Выбрать главу

В конце июня 1991 года я отправилась в Пекин, чтобы выполнить свое последнее задание в Китае. 15 июля я на угнанной машине сбила мать Аямэй — она умерла на месте. 1 августа 1991-го я бросилась в море и поплыла к Гонконгу. Лучи прожекторов рассекали небо. Пули свистели над моей головой. Я жалела, что забыла задать Партии один вопрос: когда мне можно будет вернуться на родину?

Париж — город мечты. Мировая слава его духов, его моды и его культуры обещала сладкую жизнь. 4 августа 1991 года я впервые увидела его — пустые улицы, закрытые магазины, грязное, душное метро. Меня приняла активистка Общества защиты прав человека в своем домике в северном предместье. Ее седой, кудлатый пес ковылял, волоча сломанную лапу, две кошки гадили в стенном шкафу. День только начинался — один из самых серых, самых холодных, самых промозглых дней в моей жизни. Раздевшись в ванной комнате, я смотрела на себя в зеркало, чтобы убедиться, что я не Аямэй, что я лишь зрительница этой жалкой жизни беженки».

Полковник Анкай откладывает ручку и встает. Открывает настежь окно. Глядя на Монпарнасскую башню, несколько раз энергично потягивается. Затем возвращается к письменному столу и снова берется за ручку.

«Но как было мне забыть Аямэй, которую я носила в себе? Она тосковала по Китаю и по китайцам. Не понимала, что ей говорят. Без языка, без общения, жила как земляной червячок. Потом она стала бывать в людных залах, пропитанных запахом пота, — ратовала за права человека. Она встретилась со своими друзьями-диссидентами, вдохновенно-озлобленными, ошалевшими от ностальгии и открывшейся им сексуальной свободы.

Она колесила по стране — машины, поезда, самолеты. Я ночевала с ней в придорожных мотелях, затерянных между небом и землей. Я была рядом, когда она лежала без сна, глядя в потолок, и лучшие моменты прошлой жизни проносились, как на кинопленке, а ей никак не удавалось остановить кадр. Я одна могла разделить ее безмолвное страдание.

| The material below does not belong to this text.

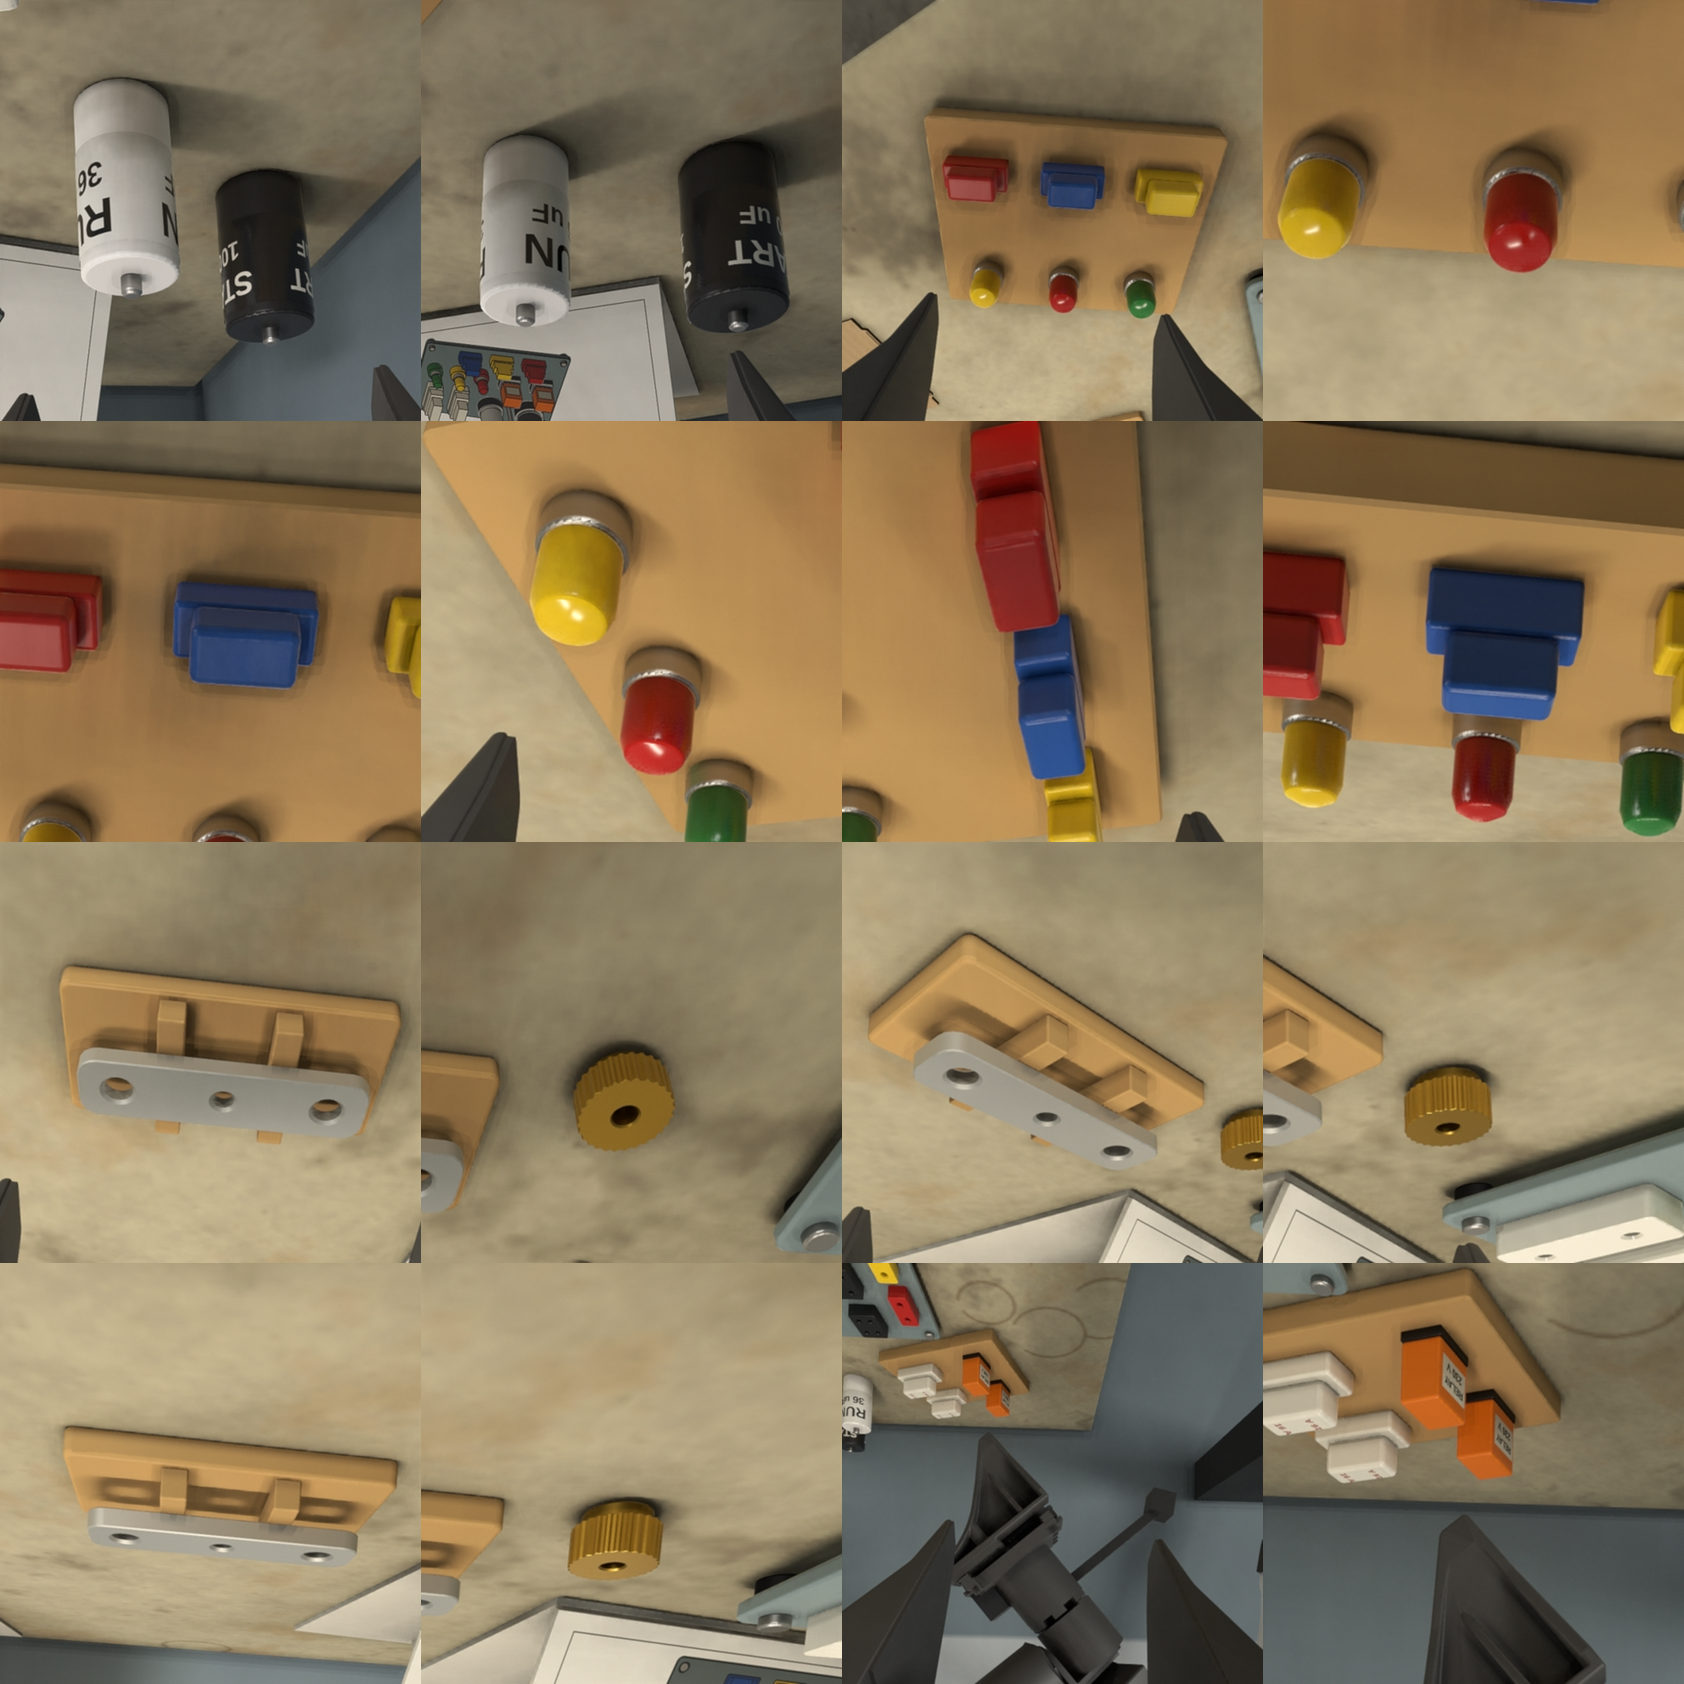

А тем временем, за тысячи километров отсюда, Китай стремительно менялся. Гигантские стройки поглотили старые кварталы. Реки и озера осушались, чтобы дать „зеленую улицу“ автострадам. Изменилось и мое задание. Никому больше не нужна слежка за диссидентами и подрывная деятельность среди них. Мне все больше приходится заниматься промышленным шпионажем. Связные от Цзу Чжи говорят теперь не о перспективах мировой революции, а о цене на квартиры в Пекине. В Европу приезжают деятели Партии, и я вижу, как они тратят деньги, не считая. Запад нам больше не враг, а конкурент, покупатель и инвестор. Куда же в этой гонке за материальными благами, военной мощью и дипломатическими успехами делись наши былые цели — навсегда покончить с бедностью и неравенством?

Я читала модные китайские романы, в которых меня шокировала апология секса и наркотиков. Я смотрела репортажи по телевидению и открывала незнакомый Китай. За изобилием в больших магазинах кроется нищета: взять хотя бы девочек-подростков с выкрашенными в оранжевый цвет волосами, которые продают себя за гроши в массажных и парикмахерских салонах. Миллиардеры содержат многочисленных любовниц и могут потратить на обед три тысячи юаней — годовую пенсию рабочего, у которого и эти жалкие деньги крадут чиновники мэрии. Пекин и Шанхай стали футуристическими городами. Это ли светлое будущее — земля, ощетинившаяся небоскребами под тучами смога, и люди, снующие, точно роботы, в поисках сиюминутных удовольствий? Почему, как, когда наш режим превратился в гиперкапитализм, пагубу, с которой мы боролись не за страх, а за совесть? И этой стране, зараженной западным недугом, я принесла в жертву всю мою жизнь?

Мне было двадцать три года, когда я приехала сюда. Сегодня мне тридцать семь. За четырнадцать лет я так сжилась с Аямэй, что полюбила ее трагедию, ее одиночество, ее добрую душу. Я и сейчас вижу ее: вот она стоит у окна и смотрит на Люксембургский сад; она отчаялась, потеряла надежду и все же собирается с духом, чтобы продолжать. И мы продолжали играть нашу роль, невзирая на все противоречия и несуразности. Она произносила речи о правах человека перед людьми, воевавшими за нефть. Я торговала собой во имя коммунизма, в то время как страна давно жила в рыночной экономике. Она пожимала руки европейским политикам, которые проповедовали демократические ценности, мечтая стать диктаторами. Я улыбалась мужчинам, падким на деньги. Все они добровольно отринули свободу, чтобы стать моими рабами.